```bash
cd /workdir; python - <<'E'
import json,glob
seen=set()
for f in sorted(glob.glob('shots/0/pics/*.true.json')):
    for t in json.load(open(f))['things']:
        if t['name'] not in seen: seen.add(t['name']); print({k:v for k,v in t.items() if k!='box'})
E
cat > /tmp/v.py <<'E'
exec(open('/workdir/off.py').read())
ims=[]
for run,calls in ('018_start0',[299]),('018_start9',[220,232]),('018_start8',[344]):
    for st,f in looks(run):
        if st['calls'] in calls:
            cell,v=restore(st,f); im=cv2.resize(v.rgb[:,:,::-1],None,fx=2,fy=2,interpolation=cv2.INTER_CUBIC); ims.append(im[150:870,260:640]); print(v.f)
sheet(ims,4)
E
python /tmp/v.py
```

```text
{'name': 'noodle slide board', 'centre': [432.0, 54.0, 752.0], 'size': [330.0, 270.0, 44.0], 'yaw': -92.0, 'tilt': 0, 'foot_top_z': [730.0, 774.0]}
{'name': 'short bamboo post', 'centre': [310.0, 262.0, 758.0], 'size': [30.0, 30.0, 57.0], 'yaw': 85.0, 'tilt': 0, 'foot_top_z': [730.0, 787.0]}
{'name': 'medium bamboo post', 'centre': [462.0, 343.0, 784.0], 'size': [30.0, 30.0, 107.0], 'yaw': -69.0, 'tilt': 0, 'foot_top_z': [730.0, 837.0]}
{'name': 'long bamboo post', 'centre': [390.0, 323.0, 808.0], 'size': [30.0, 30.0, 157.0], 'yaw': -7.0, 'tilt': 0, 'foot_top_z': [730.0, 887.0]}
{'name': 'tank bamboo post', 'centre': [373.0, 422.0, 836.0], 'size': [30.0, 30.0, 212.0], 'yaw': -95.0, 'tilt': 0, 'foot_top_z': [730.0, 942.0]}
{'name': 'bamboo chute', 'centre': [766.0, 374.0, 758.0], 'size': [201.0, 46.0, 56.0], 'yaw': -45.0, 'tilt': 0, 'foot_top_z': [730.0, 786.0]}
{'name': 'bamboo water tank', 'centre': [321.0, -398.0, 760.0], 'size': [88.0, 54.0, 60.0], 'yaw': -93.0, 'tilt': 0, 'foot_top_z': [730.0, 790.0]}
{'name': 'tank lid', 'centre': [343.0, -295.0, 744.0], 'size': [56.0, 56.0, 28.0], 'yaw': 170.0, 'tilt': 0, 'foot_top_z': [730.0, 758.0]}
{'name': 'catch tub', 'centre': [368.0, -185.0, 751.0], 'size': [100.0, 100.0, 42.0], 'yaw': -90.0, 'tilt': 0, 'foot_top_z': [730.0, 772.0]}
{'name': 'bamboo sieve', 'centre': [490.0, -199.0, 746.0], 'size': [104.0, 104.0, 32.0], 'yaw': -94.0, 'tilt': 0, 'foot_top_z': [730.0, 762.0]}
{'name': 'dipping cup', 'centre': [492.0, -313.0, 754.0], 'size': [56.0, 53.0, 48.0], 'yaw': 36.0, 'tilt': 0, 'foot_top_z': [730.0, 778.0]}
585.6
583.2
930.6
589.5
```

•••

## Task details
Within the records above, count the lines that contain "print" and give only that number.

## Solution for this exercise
2